Elnora Simms' eyes are bright, but her hopes dim:

Anymore, I try to concentrate on the good times. Oh, I have a lot of memories. I often relive them for hours.

Elnora Simms' bright eyes, gnarled hands, pretty face and harsh words merge into a picture of an aging woman whose life is lonely and compromised by pain, yet brightened by memories and new friends.

Elnora Simms is one woman. Elnora Simms is many women.

And the photos are her legacy, says the photographer who was captivated by her in her last years.

"She is not unlike a lot of old people," says Mary Lou Uttermohlen, 28, of Columbus, Ohio, who photographed Simms over several years.

Four of Uttermohlen's photos are in "Aging: The Process, The Perception," a traveling exhibit opening today at Towson State University's Holtzman Gallery. This is the first stop on a two-year tour for the exhibit, which originated at Jamestown (N.Y.) Community College.

"In four quick frames, you get a taste of what it feels like to walk in this woman's shoes," says Uttermohlen, who combined Simms' words with the photos. "They bring to your attention what it feels like to grow old in this country."

With Uttermohlen are more than 30 other artists who present views of aging and the aged in a variety of media, including video and books.

Some offer personal images focused on a friend, relative or even themselves; others take a more detached look, not only at physical aging, but at time and change.

"This show approaches aging from a variety of directions -- it intentionally claims no single philosophical or aesthetic point of view. Some work is reassuring and positive; some is dark and frightening," writes the exhibit's creator, Dan Talley, in the catalog for the original show.

"I wanted to present enough approaches to show a well-rounded attitude of what it is to grow older," he said in a telephone interview. Talley, director of the college's Forum Gallery, said he looked at 200 works before selecting more than 70. The traveling show, arranged by the Gallery Association of New York State, has about 50 works.

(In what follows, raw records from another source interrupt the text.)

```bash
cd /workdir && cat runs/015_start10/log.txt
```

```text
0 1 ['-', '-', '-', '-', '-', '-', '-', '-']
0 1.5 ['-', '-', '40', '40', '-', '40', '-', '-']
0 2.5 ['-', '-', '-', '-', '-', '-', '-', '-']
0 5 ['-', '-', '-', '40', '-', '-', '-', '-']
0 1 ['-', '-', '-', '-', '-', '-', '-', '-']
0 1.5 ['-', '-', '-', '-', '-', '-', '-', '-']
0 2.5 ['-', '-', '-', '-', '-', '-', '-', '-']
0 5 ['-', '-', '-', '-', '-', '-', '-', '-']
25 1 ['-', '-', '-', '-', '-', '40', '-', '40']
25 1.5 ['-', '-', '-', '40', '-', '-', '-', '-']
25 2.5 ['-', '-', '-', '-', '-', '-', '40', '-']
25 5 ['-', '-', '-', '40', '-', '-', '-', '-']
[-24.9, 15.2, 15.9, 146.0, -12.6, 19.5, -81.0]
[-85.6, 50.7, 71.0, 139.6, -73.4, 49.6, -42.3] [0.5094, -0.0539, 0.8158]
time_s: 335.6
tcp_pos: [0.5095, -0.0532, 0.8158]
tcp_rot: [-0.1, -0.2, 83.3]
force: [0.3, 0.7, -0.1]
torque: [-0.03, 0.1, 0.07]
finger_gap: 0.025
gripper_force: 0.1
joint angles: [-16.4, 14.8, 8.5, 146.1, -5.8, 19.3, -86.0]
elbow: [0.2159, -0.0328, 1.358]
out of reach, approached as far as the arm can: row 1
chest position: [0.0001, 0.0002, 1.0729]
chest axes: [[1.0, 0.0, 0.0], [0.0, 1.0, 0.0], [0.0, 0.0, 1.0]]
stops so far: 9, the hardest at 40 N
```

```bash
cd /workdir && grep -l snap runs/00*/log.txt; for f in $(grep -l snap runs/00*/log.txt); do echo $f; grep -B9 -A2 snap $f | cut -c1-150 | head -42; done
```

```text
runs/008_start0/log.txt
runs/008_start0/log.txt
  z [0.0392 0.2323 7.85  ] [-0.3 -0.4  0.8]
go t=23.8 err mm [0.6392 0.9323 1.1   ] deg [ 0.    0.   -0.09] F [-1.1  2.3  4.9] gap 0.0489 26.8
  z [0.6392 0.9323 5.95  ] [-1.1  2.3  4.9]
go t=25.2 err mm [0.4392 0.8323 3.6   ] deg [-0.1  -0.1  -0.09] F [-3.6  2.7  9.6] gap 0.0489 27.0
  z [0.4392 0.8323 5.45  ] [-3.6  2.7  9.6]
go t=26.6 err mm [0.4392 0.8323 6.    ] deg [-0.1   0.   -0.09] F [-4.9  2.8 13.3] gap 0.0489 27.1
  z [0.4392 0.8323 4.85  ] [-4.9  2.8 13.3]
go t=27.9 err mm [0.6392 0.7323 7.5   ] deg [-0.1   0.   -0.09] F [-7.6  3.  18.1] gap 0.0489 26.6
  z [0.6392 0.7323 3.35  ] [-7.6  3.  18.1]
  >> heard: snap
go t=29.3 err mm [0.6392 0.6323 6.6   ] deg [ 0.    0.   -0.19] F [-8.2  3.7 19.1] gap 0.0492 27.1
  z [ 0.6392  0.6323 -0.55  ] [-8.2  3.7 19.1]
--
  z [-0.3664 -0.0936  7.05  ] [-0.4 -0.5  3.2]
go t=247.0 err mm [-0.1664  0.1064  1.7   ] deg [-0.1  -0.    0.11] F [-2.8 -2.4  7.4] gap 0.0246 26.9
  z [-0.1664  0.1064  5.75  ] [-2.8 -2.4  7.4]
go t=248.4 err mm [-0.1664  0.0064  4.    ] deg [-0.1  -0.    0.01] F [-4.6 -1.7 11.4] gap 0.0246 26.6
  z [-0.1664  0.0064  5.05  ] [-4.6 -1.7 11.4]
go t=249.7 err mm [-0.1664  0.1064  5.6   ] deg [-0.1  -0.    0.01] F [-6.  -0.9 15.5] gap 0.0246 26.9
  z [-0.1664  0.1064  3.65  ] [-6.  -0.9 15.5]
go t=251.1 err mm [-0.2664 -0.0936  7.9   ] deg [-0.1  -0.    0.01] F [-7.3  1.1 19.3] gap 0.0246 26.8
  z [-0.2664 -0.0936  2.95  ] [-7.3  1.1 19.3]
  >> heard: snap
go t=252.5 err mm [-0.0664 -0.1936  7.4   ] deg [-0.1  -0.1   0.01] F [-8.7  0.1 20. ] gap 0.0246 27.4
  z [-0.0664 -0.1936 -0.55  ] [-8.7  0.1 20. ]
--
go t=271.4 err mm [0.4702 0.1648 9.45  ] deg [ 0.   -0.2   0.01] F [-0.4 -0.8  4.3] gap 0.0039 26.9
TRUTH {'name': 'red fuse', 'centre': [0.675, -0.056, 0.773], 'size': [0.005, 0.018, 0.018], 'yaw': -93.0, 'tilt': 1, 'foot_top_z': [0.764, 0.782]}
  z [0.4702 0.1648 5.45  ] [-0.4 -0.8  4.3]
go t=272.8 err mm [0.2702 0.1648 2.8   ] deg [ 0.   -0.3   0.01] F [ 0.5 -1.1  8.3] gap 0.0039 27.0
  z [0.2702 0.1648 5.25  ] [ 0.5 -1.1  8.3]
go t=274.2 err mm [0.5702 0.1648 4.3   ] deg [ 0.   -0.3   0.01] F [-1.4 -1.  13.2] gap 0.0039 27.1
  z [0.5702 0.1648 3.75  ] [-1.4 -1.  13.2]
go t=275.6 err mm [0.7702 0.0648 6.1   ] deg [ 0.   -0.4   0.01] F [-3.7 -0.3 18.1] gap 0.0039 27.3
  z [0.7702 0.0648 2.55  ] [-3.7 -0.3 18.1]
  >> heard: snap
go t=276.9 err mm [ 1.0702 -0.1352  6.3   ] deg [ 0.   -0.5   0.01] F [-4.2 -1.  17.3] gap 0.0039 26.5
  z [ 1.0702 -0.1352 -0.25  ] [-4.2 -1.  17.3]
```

Talley included the videos because it is a medium "that has a lot of possibilities to communicate with people," he said. Some are "very experimental;" others are dramas and documentaries.

The exhibit sprung from Talley's desire to present "exhibits that would be relevant to Jamestown," he said. When his research showed that 17 percent of Jamestown's population was over 65, he settled on the aging theme.

Talley said the exhibit received a "very strong . . . and, generally, very positive response. Even those who were disturbed agreed that it was something we had to deal with," he said. "Aging is not just for the old."

The artists in the show range in age from 20s to 80s. One of the oldest artists, Elizabeth Layton of Topeka, Kan., didn't begin drawing until she was 68 after a serious illness. Her touching pencil-and-crayon drawing, "Self Portrait: Stroke," deals with this experience, addressing "the fears of transition between health and illness," writes Talley.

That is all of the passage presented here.